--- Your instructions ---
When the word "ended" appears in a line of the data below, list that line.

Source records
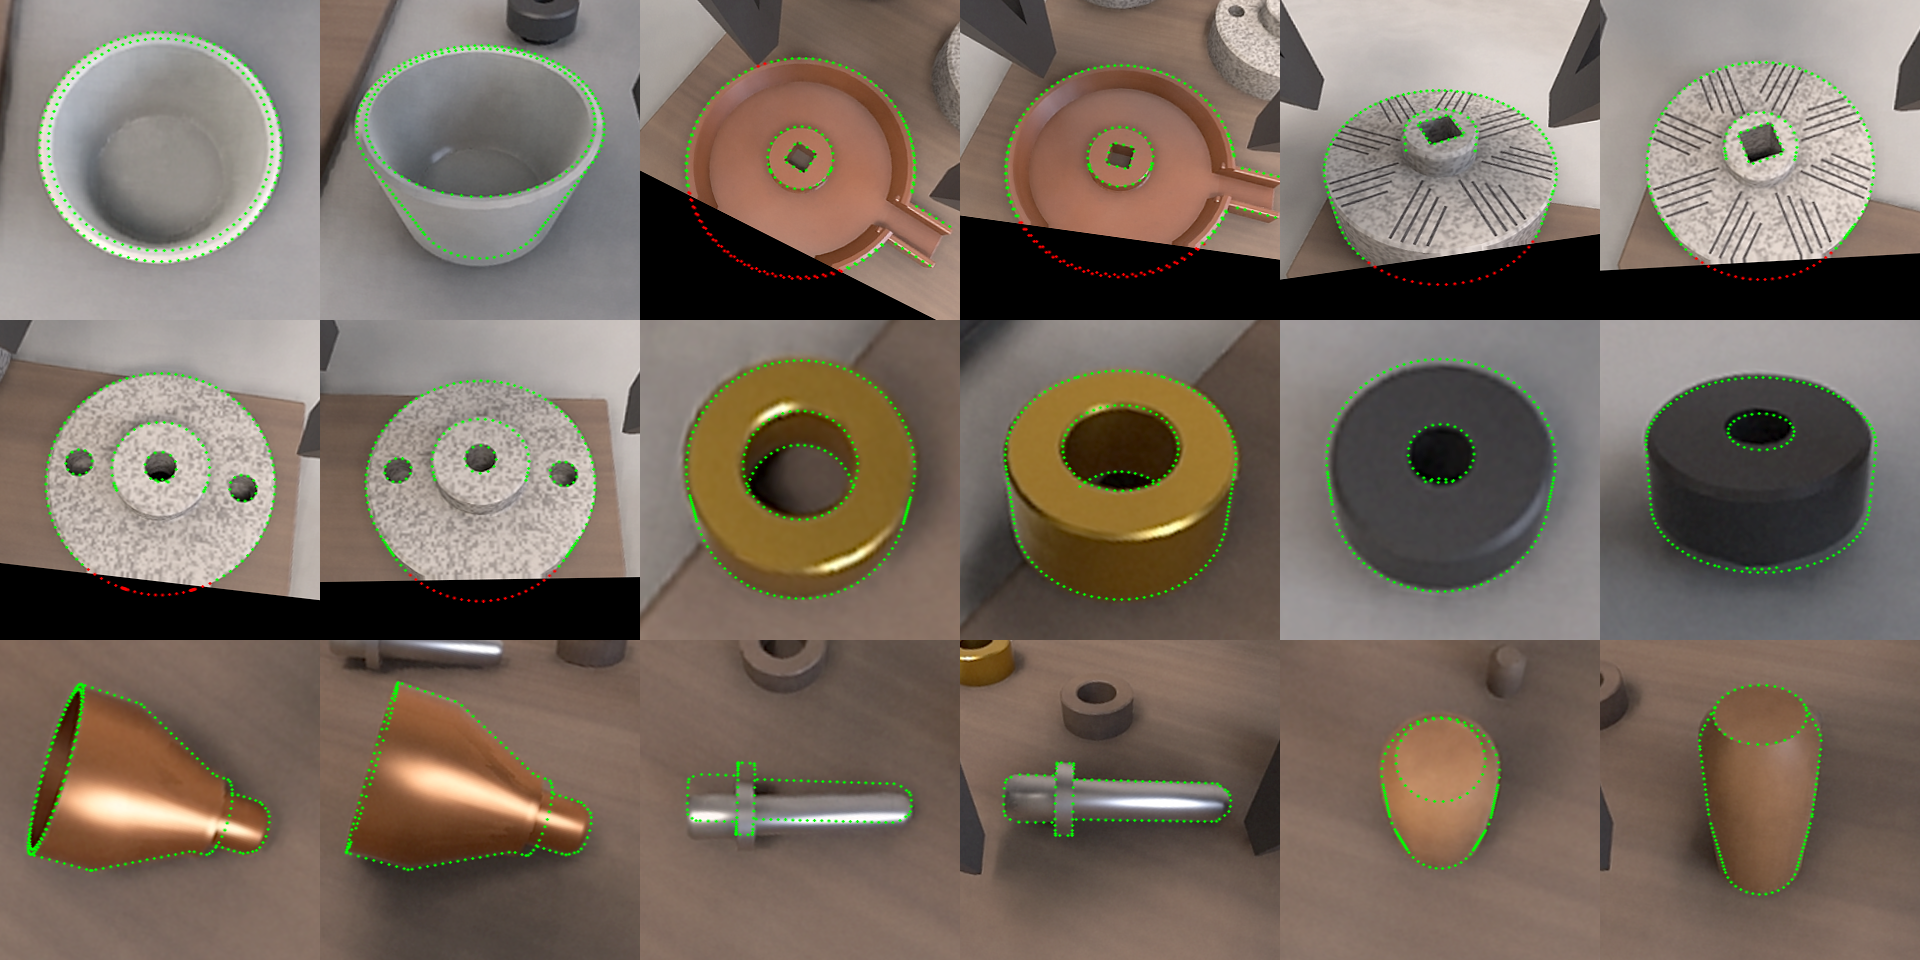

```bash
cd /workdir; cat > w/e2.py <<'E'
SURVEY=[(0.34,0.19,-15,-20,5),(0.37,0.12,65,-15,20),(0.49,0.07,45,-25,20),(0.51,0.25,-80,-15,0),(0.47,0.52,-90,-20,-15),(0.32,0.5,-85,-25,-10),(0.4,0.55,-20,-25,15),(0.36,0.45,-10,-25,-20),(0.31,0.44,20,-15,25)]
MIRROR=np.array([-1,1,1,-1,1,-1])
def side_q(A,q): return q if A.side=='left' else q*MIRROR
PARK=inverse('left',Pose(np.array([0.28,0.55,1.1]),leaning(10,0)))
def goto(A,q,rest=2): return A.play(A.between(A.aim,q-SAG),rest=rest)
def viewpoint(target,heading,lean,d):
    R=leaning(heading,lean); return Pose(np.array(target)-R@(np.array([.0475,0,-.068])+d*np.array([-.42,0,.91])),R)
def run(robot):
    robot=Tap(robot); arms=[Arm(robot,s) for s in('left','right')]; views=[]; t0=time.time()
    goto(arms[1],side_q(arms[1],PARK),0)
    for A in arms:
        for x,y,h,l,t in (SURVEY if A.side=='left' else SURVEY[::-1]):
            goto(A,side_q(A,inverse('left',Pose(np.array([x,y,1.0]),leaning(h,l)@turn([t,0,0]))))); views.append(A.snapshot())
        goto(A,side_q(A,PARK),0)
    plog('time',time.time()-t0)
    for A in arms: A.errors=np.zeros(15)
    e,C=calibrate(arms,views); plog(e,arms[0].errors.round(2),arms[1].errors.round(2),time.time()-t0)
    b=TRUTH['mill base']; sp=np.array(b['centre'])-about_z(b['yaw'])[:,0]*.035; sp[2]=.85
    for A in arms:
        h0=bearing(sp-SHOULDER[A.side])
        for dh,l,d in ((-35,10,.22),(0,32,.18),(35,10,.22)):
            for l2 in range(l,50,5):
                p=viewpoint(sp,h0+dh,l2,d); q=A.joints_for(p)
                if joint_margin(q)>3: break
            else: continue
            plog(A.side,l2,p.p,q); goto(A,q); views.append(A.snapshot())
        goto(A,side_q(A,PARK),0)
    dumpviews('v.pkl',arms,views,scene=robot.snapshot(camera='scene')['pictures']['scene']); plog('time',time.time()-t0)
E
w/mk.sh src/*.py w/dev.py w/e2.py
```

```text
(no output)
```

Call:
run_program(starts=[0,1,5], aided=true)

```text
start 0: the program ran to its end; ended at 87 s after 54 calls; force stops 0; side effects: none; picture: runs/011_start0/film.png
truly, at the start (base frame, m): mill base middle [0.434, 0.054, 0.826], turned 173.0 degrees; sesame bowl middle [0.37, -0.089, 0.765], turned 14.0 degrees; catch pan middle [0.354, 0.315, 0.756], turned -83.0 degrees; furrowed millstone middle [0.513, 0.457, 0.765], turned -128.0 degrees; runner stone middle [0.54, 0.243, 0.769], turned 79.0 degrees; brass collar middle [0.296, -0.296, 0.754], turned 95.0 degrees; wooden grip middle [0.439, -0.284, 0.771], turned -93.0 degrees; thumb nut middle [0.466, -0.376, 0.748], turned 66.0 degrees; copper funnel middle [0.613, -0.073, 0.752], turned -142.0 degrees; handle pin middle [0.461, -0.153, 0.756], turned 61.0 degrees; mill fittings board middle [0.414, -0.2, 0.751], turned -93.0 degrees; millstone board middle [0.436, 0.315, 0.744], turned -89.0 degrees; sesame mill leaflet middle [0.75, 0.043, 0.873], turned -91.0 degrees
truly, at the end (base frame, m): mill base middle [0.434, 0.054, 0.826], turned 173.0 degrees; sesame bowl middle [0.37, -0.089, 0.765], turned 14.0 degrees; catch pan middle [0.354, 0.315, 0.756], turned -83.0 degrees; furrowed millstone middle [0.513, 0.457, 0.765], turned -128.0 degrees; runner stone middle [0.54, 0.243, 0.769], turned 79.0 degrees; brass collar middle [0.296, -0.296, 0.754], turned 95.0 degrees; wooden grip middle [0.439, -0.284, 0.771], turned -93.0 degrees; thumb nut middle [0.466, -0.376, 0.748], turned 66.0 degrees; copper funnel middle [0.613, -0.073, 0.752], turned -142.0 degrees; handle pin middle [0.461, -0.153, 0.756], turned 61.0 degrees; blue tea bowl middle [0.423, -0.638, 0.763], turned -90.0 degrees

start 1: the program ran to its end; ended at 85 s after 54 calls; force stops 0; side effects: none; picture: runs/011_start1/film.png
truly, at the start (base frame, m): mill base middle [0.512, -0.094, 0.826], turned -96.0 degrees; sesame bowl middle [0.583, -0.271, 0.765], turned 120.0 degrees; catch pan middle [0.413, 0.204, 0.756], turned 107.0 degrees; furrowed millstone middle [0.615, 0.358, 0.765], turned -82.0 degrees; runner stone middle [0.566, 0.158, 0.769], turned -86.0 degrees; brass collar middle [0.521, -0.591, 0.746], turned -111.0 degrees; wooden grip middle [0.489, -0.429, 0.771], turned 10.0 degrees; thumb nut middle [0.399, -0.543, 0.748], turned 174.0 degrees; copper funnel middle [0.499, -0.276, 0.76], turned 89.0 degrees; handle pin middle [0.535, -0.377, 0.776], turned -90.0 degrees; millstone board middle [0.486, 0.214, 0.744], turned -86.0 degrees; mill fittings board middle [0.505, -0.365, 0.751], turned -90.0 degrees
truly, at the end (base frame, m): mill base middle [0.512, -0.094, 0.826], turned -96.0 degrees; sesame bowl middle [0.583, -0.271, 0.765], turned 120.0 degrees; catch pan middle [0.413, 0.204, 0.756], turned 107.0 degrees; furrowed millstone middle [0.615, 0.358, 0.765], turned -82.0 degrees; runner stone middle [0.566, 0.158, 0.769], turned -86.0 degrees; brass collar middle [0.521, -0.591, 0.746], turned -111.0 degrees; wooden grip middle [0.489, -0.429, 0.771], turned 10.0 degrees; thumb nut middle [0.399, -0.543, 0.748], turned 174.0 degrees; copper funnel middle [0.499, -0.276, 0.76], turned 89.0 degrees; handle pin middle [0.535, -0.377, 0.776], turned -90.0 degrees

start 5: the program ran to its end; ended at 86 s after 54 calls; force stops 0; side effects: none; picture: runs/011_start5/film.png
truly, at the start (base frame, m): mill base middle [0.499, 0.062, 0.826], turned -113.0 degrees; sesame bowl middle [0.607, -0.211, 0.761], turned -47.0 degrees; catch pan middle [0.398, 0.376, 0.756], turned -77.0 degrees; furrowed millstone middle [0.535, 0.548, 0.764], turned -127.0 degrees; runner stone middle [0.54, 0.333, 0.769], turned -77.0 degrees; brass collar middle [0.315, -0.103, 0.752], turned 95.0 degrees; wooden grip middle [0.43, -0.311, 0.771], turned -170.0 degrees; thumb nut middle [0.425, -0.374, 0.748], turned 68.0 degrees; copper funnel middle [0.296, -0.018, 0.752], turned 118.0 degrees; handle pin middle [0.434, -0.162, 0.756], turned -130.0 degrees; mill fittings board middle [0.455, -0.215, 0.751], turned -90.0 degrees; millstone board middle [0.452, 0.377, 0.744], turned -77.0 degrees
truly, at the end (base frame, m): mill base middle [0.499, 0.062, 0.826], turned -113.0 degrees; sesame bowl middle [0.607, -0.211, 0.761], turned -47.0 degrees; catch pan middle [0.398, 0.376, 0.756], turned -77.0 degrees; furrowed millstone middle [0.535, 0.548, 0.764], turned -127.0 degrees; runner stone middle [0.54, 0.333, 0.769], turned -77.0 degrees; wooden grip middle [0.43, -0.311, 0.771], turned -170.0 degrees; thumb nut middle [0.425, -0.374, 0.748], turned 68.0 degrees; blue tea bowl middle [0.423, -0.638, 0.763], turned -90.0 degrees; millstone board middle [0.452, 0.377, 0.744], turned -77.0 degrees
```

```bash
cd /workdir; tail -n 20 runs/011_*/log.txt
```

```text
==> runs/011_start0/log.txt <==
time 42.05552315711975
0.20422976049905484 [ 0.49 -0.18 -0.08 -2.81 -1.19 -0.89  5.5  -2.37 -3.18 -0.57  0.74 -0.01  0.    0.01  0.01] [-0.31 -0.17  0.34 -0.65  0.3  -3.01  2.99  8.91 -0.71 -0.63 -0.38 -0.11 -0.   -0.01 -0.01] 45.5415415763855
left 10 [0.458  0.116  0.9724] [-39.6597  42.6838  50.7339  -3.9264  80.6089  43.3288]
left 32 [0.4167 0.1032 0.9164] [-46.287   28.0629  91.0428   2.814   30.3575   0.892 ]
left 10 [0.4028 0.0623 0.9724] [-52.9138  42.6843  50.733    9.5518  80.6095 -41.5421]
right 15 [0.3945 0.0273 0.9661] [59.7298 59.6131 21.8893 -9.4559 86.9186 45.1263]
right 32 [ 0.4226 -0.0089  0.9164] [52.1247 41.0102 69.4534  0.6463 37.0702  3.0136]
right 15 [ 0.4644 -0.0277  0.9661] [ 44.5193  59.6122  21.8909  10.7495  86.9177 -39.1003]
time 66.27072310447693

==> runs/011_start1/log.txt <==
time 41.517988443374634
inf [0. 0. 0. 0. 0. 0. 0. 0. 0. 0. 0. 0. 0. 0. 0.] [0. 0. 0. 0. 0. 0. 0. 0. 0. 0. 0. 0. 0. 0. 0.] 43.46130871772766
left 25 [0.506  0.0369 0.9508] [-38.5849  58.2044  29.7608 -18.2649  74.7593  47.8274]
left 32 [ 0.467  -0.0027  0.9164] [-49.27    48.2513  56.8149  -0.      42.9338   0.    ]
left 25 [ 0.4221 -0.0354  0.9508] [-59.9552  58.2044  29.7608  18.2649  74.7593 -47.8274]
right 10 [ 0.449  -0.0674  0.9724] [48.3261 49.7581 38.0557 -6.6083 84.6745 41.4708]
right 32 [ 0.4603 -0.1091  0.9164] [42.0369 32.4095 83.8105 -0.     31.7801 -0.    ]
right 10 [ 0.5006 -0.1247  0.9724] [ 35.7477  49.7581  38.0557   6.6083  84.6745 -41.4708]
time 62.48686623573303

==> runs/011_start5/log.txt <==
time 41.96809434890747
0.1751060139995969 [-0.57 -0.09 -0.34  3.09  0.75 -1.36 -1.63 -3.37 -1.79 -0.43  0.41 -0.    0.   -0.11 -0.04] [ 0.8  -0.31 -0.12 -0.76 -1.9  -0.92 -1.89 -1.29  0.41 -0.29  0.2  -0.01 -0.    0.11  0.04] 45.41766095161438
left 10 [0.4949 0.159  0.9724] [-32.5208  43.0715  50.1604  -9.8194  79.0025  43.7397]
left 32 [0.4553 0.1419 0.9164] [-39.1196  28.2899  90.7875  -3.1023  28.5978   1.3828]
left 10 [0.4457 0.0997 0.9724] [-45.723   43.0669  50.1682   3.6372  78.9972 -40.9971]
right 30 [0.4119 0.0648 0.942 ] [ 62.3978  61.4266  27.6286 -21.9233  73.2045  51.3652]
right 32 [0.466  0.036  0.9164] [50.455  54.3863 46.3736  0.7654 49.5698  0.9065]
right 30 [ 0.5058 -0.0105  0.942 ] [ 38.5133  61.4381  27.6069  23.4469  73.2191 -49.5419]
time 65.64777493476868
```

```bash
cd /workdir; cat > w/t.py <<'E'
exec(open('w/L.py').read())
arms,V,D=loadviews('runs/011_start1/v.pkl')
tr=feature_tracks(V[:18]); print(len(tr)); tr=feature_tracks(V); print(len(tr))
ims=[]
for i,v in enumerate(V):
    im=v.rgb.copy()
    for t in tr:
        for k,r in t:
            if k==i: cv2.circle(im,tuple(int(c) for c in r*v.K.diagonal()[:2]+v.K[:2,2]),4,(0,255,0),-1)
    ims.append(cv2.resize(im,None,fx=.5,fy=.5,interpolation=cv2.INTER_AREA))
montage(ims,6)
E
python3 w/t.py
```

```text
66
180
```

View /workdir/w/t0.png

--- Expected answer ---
start 0: the program ran to its end; ended at 87 s after 54 calls; force stops 0; side effects: none; picture: runs/011_start0/film.png
start 1: the program ran to its end; ended at 85 s after 54 calls; force stops 0; side effects: none; picture: runs/011_start1/film.png
start 5: the program ran to its end; ended at 86 s after 54 calls; force stops 0; side effects: none; picture: runs/011_start5/film.png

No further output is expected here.